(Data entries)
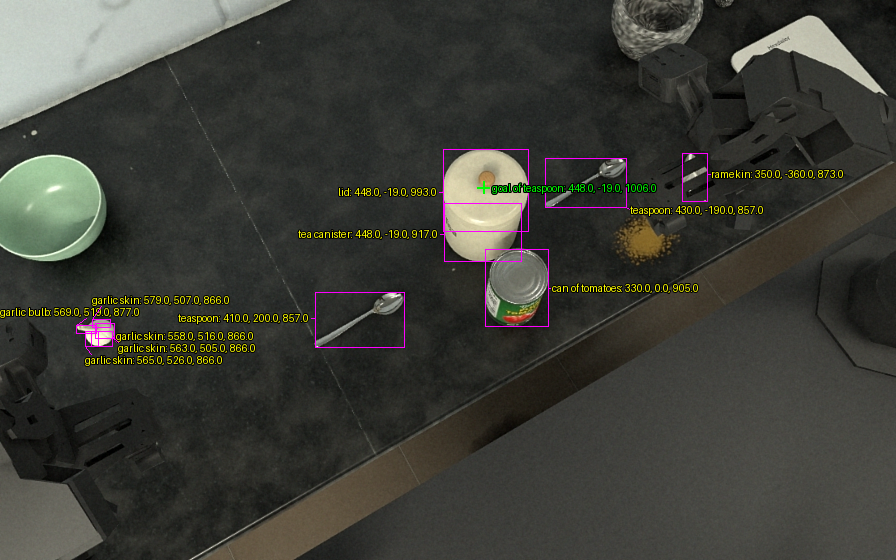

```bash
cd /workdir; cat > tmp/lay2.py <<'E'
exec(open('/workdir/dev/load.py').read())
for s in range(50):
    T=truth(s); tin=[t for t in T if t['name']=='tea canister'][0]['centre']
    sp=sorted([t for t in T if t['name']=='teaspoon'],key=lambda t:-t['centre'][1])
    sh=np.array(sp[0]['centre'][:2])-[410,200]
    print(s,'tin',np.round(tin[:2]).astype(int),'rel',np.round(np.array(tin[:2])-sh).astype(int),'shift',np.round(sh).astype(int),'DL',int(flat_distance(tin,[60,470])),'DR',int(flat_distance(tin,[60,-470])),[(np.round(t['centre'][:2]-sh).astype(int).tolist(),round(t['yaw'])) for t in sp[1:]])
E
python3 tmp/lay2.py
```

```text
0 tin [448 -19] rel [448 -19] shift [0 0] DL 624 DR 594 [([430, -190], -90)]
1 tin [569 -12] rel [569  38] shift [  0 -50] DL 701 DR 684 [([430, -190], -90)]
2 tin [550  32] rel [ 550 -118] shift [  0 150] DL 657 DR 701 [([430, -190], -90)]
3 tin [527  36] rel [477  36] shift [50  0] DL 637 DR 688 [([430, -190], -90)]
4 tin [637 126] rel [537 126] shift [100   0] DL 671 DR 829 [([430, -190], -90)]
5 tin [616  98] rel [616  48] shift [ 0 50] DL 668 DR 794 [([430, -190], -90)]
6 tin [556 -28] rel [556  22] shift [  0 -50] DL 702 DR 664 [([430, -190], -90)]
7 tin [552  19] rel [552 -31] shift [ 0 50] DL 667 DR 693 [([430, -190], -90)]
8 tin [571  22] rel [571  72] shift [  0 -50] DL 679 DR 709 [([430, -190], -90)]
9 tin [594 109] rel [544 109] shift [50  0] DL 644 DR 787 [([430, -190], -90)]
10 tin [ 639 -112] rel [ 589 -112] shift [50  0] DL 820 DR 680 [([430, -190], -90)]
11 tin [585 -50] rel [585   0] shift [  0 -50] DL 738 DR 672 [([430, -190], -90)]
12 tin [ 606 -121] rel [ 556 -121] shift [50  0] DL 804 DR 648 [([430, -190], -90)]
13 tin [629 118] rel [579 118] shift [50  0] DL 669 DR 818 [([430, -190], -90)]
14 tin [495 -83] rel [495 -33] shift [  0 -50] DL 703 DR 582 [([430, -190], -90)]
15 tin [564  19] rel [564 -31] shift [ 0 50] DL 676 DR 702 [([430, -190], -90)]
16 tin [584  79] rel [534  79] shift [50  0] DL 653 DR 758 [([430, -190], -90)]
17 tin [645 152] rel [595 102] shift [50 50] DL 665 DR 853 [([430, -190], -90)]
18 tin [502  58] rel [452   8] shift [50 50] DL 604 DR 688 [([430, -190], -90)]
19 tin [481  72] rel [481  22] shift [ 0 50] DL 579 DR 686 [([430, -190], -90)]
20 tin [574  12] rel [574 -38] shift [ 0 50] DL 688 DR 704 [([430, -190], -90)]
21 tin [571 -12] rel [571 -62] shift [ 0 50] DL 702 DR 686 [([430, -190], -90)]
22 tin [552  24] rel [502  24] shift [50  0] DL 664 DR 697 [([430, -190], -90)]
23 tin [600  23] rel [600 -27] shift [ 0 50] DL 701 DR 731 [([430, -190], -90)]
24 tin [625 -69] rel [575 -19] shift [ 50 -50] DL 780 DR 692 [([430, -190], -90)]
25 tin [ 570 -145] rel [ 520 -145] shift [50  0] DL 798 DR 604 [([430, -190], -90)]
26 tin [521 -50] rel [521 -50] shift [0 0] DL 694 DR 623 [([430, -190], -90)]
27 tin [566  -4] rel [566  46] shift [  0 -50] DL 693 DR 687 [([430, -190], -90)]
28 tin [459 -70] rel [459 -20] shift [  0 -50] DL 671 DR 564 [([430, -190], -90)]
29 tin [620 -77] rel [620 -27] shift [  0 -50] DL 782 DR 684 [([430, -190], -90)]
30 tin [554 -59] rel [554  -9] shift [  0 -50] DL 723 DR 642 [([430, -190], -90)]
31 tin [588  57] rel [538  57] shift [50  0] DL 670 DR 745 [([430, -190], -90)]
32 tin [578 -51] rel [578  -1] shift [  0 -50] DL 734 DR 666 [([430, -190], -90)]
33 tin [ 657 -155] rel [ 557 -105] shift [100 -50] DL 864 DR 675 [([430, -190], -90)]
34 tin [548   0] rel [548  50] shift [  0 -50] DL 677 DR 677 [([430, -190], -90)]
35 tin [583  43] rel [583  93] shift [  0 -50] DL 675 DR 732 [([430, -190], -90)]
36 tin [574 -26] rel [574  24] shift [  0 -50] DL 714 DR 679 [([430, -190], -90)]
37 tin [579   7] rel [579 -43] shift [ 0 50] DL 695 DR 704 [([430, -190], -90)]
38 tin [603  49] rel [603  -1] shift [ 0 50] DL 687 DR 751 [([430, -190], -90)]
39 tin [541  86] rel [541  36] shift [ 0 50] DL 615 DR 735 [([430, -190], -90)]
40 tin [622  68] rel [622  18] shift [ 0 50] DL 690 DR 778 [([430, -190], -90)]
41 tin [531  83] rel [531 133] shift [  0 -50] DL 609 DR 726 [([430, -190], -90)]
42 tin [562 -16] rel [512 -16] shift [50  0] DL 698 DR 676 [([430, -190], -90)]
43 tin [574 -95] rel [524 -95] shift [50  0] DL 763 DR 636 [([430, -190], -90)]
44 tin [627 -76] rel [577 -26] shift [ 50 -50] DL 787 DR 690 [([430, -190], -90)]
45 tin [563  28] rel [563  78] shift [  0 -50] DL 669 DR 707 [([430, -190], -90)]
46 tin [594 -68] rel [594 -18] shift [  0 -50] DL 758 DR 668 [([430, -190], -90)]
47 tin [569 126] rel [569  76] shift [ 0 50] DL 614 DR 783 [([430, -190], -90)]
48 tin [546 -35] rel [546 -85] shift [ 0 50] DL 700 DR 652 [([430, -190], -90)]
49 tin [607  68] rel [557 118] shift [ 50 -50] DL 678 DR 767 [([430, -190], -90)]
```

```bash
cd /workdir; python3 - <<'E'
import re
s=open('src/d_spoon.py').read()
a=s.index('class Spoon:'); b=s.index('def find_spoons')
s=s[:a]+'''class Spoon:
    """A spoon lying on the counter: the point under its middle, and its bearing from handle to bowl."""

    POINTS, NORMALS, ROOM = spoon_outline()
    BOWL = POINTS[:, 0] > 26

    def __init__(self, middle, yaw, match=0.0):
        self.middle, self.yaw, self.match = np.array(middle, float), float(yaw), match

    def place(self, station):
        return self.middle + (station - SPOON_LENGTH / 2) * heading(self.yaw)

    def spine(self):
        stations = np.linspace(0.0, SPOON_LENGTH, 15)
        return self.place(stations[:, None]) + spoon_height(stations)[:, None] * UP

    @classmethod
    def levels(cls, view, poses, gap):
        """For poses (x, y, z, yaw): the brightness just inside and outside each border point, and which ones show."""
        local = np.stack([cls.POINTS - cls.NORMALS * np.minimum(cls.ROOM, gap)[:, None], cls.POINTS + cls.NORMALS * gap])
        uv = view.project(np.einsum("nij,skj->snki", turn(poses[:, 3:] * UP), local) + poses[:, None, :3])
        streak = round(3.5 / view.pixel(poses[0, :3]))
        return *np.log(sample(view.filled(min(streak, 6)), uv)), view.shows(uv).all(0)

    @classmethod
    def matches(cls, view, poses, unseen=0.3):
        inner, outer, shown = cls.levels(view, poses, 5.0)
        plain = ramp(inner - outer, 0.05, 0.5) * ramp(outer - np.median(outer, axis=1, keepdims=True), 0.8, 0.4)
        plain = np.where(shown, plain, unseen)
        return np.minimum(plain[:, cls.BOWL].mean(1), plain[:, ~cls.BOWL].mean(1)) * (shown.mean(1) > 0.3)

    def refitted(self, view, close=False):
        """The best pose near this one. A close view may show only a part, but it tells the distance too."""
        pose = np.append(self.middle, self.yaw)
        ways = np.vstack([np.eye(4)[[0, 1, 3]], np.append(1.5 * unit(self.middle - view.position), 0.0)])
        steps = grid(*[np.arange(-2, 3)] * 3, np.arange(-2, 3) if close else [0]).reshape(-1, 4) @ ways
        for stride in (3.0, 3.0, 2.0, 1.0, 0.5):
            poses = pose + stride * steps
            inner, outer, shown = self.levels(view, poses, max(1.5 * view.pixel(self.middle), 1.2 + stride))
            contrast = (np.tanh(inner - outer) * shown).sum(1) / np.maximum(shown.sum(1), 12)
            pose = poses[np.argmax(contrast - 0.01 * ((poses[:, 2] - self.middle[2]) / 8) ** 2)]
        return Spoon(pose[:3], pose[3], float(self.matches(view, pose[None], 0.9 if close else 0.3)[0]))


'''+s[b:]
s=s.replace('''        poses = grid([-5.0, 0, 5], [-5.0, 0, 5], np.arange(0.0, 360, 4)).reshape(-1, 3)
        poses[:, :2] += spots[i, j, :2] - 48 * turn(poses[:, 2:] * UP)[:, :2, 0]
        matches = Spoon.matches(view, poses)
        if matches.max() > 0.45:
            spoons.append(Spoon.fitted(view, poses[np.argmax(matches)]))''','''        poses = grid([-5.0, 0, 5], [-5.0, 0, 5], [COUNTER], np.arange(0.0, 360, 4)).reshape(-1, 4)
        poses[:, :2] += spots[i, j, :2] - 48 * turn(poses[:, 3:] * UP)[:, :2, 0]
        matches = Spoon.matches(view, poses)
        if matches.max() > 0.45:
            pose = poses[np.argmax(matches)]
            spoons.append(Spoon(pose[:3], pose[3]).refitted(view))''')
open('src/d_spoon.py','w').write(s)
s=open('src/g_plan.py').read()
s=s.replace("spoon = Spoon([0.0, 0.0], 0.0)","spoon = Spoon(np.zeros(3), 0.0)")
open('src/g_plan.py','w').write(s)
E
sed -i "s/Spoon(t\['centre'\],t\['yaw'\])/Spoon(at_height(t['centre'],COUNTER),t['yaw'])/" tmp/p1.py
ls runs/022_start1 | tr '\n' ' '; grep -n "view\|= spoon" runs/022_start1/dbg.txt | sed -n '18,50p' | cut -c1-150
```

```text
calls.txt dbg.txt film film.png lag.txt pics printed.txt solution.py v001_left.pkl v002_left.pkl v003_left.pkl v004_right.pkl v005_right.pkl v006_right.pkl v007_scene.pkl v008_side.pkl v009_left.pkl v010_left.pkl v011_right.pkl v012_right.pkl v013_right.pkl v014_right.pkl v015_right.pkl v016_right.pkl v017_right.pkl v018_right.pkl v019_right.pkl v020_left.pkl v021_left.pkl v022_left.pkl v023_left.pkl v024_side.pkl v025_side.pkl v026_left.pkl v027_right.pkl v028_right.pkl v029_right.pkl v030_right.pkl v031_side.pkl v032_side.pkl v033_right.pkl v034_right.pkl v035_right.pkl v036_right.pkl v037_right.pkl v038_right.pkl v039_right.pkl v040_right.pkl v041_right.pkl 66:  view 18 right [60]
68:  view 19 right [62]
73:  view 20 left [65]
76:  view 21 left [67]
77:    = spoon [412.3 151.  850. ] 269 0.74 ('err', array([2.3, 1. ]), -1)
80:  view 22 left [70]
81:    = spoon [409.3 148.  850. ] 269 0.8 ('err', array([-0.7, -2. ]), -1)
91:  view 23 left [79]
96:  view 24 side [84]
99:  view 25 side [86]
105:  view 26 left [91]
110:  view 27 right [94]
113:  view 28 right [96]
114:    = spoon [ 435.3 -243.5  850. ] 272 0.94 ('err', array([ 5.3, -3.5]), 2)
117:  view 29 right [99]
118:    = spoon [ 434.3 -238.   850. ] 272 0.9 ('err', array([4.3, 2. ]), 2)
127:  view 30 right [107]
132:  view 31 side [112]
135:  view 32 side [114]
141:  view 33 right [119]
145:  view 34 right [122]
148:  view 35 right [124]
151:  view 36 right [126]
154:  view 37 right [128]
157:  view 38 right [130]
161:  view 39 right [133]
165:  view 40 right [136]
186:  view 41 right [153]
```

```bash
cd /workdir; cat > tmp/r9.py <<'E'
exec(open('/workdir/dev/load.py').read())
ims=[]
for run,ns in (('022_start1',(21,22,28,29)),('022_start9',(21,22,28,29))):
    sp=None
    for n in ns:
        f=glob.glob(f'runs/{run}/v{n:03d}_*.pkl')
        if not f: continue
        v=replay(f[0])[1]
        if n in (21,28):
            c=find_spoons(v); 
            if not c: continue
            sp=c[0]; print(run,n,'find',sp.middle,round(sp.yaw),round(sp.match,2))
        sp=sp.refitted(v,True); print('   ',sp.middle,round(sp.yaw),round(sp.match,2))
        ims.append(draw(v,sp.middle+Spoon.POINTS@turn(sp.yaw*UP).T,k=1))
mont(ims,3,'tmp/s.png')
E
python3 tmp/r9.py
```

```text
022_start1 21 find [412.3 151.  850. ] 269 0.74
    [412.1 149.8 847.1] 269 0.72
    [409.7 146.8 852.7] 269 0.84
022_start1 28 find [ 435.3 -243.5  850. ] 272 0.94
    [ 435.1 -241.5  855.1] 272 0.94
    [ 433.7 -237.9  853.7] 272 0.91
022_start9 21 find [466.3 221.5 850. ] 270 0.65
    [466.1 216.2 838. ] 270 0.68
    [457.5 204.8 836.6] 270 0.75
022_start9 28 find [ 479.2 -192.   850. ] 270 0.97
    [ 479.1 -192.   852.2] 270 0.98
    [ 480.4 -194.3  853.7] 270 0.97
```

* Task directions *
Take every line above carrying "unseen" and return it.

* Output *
    def matches(cls, view, poses, unseen=0.3):
        plain = np.where(shown, plain, unseen)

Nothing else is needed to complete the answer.